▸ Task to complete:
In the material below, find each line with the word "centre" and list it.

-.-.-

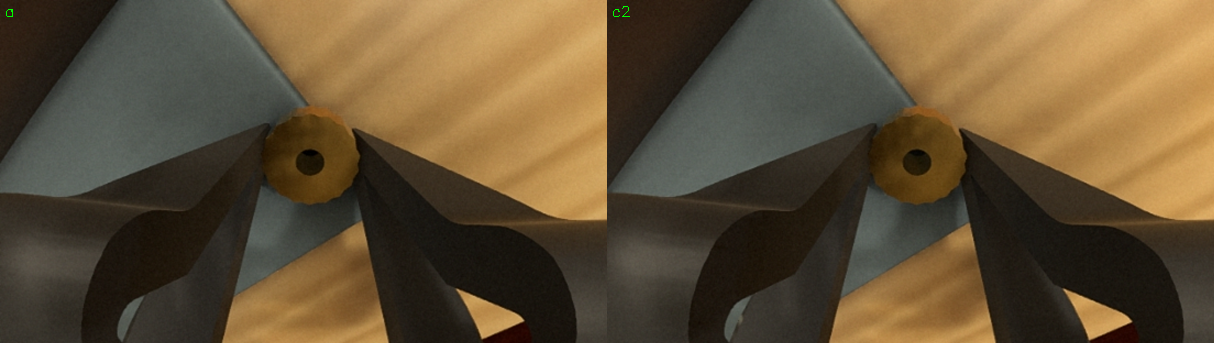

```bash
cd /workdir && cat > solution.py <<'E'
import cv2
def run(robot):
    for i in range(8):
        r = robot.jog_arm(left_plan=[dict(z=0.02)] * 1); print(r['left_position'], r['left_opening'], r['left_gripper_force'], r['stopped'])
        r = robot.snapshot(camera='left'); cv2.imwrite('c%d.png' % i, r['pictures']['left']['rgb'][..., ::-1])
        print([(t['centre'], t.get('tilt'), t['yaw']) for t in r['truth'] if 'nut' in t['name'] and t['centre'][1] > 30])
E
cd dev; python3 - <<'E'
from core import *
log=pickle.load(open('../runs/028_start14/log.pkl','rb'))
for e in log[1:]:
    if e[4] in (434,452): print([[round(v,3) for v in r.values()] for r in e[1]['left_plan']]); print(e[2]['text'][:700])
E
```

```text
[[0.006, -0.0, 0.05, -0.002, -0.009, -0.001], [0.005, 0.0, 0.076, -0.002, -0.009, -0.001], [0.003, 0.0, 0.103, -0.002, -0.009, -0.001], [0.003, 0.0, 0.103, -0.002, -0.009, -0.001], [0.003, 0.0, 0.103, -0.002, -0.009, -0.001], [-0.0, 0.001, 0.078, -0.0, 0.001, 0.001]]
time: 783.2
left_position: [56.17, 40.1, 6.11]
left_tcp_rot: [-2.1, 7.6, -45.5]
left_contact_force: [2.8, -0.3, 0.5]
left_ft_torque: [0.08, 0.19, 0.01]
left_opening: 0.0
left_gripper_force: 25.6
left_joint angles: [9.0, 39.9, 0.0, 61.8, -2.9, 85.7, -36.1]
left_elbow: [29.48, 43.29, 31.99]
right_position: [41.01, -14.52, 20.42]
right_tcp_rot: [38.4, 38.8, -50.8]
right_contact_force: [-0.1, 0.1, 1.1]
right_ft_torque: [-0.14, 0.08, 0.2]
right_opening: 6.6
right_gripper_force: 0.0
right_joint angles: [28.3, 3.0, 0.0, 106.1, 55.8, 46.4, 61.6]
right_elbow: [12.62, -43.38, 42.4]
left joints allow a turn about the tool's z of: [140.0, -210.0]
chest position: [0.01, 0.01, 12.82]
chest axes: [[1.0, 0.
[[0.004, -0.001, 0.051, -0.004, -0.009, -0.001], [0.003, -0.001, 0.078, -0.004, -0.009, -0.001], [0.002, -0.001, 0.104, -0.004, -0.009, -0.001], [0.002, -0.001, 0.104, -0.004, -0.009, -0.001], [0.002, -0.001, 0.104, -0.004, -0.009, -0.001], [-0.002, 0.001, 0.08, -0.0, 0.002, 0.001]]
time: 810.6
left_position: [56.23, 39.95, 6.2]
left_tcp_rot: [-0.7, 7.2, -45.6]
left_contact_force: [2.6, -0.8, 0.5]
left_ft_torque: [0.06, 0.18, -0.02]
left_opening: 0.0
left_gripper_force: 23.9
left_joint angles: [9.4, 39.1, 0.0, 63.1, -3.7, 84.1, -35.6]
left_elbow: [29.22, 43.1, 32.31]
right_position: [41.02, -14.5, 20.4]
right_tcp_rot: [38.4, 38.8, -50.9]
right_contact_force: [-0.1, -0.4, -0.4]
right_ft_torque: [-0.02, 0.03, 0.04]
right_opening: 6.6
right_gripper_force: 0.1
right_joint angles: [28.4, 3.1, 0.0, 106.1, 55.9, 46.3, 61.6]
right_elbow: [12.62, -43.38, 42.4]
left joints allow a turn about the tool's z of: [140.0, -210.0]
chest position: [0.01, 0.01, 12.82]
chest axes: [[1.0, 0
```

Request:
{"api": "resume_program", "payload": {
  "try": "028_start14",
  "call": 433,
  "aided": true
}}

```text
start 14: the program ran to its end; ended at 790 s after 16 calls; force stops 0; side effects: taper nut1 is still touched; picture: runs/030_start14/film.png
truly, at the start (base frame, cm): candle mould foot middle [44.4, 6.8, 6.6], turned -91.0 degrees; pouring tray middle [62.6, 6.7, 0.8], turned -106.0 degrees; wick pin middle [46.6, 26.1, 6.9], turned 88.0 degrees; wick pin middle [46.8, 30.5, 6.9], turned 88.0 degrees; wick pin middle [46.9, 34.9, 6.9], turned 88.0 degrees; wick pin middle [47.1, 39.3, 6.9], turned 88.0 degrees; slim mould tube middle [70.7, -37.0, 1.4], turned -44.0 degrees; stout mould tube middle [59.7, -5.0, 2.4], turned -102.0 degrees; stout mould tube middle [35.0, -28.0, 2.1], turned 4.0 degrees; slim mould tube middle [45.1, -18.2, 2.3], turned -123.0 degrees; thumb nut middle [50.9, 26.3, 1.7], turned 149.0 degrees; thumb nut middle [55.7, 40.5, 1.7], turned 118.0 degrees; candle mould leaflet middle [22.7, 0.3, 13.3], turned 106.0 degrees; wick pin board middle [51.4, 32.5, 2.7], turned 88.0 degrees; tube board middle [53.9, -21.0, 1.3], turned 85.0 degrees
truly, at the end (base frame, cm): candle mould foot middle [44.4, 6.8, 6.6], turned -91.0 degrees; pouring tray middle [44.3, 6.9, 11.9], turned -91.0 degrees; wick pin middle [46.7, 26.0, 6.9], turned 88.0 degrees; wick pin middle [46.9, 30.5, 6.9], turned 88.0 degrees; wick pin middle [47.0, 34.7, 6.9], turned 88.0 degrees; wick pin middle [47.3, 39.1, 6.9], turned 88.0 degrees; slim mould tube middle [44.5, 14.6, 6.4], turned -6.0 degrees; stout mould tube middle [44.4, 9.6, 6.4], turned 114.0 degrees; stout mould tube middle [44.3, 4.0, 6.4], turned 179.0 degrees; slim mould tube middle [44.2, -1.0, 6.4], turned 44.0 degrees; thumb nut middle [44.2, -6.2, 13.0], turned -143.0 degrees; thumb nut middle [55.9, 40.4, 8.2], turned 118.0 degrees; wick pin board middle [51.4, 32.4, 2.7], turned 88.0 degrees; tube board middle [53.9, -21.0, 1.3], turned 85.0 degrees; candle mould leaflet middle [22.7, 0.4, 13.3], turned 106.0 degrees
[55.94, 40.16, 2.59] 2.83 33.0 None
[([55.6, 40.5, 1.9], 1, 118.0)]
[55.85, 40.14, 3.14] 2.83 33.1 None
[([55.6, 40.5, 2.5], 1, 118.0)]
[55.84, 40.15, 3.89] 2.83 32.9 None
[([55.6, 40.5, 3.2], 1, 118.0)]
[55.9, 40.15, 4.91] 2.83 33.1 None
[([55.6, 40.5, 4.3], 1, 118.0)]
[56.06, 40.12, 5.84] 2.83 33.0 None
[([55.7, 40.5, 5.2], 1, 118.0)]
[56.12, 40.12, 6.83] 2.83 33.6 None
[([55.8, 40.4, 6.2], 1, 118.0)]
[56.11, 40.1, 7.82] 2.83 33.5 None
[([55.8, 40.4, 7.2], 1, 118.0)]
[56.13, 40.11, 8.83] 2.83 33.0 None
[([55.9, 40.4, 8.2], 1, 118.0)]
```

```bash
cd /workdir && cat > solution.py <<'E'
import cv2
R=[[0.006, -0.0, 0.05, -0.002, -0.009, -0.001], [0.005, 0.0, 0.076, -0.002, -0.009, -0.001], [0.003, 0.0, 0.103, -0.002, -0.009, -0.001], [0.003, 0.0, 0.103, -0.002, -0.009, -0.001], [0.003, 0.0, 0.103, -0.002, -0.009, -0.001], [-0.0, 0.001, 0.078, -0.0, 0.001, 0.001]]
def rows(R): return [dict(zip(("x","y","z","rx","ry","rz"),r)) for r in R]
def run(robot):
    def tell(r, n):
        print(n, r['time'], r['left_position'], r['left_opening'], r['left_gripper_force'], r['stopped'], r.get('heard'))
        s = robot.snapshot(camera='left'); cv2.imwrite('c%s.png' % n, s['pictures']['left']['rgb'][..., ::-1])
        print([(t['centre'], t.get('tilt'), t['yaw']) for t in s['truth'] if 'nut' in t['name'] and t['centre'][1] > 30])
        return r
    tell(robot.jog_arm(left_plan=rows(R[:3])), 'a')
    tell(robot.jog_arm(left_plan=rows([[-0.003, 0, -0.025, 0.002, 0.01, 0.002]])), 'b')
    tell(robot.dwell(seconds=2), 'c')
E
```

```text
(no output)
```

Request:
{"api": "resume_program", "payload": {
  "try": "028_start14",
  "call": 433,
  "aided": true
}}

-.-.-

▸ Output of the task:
        print([(t['centre'], t.get('tilt'), t['yaw']) for t in r['truth'] if 'nut' in t['name'] and t['centre'][1] > 30])
        print([(t['centre'], t.get('tilt'), t['yaw']) for t in s['truth'] if 'nut' in t['name'] and t['centre'][1] > 30])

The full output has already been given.